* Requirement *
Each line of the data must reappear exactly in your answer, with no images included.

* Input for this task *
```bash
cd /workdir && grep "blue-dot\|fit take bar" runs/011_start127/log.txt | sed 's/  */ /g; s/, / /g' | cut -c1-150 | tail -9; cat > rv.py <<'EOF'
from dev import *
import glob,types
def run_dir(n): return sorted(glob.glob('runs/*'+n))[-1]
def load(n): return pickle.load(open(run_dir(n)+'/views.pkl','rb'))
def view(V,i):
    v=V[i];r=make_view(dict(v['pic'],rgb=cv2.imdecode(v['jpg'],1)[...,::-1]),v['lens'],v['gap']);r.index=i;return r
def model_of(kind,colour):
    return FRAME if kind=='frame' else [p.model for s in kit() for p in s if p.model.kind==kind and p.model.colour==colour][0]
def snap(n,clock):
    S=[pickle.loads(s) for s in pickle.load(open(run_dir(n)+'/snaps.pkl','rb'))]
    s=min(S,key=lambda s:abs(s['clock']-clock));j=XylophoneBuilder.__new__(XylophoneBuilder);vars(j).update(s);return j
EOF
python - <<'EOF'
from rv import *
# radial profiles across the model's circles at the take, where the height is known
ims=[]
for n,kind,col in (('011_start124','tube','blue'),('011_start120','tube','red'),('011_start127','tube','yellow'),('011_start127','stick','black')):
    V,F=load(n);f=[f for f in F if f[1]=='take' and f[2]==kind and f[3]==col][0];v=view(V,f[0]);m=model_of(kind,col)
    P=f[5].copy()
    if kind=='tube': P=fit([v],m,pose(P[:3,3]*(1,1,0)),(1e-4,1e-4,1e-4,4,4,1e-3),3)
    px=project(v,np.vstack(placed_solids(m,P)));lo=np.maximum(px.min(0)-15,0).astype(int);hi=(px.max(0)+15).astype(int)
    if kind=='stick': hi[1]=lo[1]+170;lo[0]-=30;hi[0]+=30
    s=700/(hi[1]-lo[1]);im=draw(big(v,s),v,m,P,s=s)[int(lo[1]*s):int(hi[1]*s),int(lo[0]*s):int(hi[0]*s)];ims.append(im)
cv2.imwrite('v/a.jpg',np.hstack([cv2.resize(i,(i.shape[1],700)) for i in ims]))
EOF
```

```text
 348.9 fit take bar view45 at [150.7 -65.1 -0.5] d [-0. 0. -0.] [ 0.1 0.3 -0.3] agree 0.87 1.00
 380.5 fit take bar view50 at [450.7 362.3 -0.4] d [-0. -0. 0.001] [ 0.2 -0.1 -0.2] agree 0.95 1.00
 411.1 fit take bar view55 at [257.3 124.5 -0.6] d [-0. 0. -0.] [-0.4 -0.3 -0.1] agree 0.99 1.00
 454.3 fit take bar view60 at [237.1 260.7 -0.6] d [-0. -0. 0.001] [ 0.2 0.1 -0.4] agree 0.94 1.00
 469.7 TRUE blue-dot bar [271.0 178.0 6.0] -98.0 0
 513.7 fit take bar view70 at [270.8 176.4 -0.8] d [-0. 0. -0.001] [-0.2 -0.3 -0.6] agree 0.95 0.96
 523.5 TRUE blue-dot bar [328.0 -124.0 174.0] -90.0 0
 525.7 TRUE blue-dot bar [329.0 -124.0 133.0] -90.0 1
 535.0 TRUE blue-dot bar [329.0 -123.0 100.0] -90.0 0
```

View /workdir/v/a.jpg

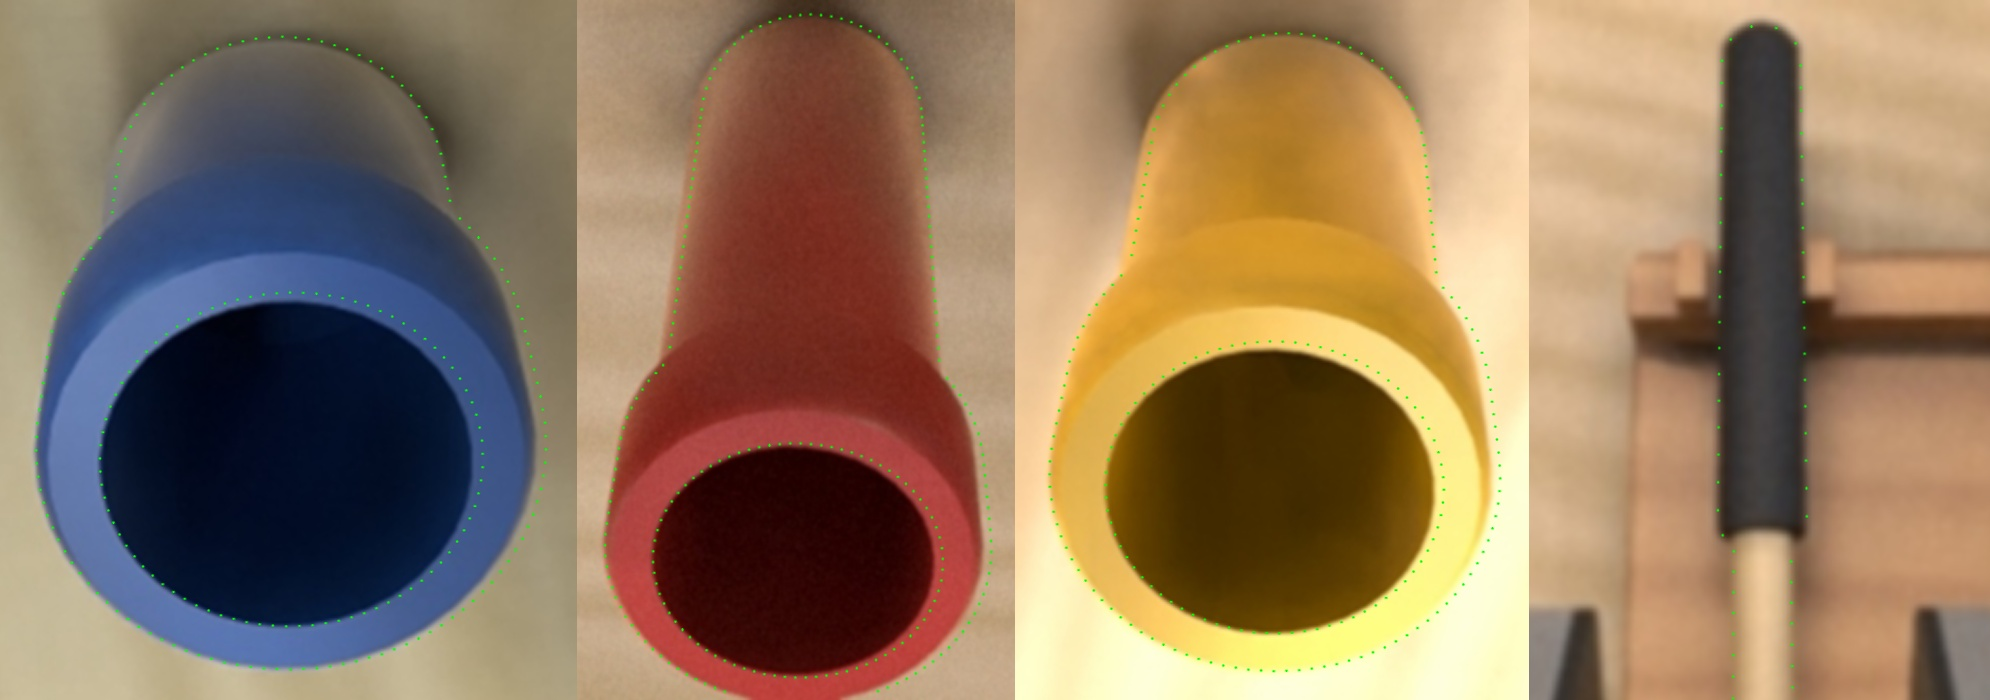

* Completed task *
```bash
cd /workdir && grep "blue-dot\|fit take bar" runs/011_start127/log.txt | sed 's/  */ /g; s/, / /g' | cut -c1-150 | tail -9; cat > rv.py <<'EOF'
from dev import *
import glob,types
def run_dir(n): return sorted(glob.glob('runs/*'+n))[-1]
def load(n): return pickle.load(open(run_dir(n)+'/views.pkl','rb'))
def view(V,i):
    v=V[i];r=make_view(dict(v['pic'],rgb=cv2.imdecode(v['jpg'],1)[...,::-1]),v['lens'],v['gap']);r.index=i;return r
def model_of(kind,colour):
    return FRAME if kind=='frame' else [p.model for s in kit() for p in s if p.model.kind==kind and p.model.colour==colour][0]
def snap(n,clock):
    S=[pickle.loads(s) for s in pickle.load(open(run_dir(n)+'/snaps.pkl','rb'))]
    s=min(S,key=lambda s:abs(s['clock']-clock));j=XylophoneBuilder.__new__(XylophoneBuilder);vars(j).update(s);return j
EOF
python - <<'EOF'
from rv import *
# radial profiles across the model's circles at the take, where the height is known
ims=[]
for n,kind,col in (('011_start124','tube','blue'),('011_start120','tube','red'),('011_start127','tube','yellow'),('011_start127','stick','black')):
    V,F=load(n);f=[f for f in F if f[1]=='take' and f[2]==kind and f[3]==col][0];v=view(V,f[0]);m=model_of(kind,col)
    P=f[5].copy()
    if kind=='tube': P=fit([v],m,pose(P[:3,3]*(1,1,0)),(1e-4,1e-4,1e-4,4,4,1e-3),3)
    px=project(v,np.vstack(placed_solids(m,P)));lo=np.maximum(px.min(0)-15,0).astype(int);hi=(px.max(0)+15).astype(int)
    if kind=='stick': hi[1]=lo[1]+170;lo[0]-=30;hi[0]+=30
    s=700/(hi[1]-lo[1]);im=draw(big(v,s),v,m,P,s=s)[int(lo[1]*s):int(hi[1]*s),int(lo[0]*s):int(hi[0]*s)];ims.append(im)
cv2.imwrite('v/a.jpg',np.hstack([cv2.resize(i,(i.shape[1],700)) for i in ims]))
EOF
```

```text
 348.9 fit take bar view45 at [150.7 -65.1 -0.5] d [-0. 0. -0.] [ 0.1 0.3 -0.3] agree 0.87 1.00
 380.5 fit take bar view50 at [450.7 362.3 -0.4] d [-0. -0. 0.001] [ 0.2 -0.1 -0.2] agree 0.95 1.00
 411.1 fit take bar view55 at [257.3 124.5 -0.6] d [-0. 0. -0.] [-0.4 -0.3 -0.1] agree 0.99 1.00
 454.3 fit take bar view60 at [237.1 260.7 -0.6] d [-0. -0. 0.001] [ 0.2 0.1 -0.4] agree 0.94 1.00
 469.7 TRUE blue-dot bar [271.0 178.0 6.0] -98.0 0
 513.7 fit take bar view70 at [270.8 176.4 -0.8] d [-0. 0. -0.001] [-0.2 -0.3 -0.6] agree 0.95 0.96
 523.5 TRUE blue-dot bar [328.0 -124.0 174.0] -90.0 0
 525.7 TRUE blue-dot bar [329.0 -124.0 133.0] -90.0 1
 535.0 TRUE blue-dot bar [329.0 -123.0 100.0] -90.0 0
```

View /workdir/v/a.jpg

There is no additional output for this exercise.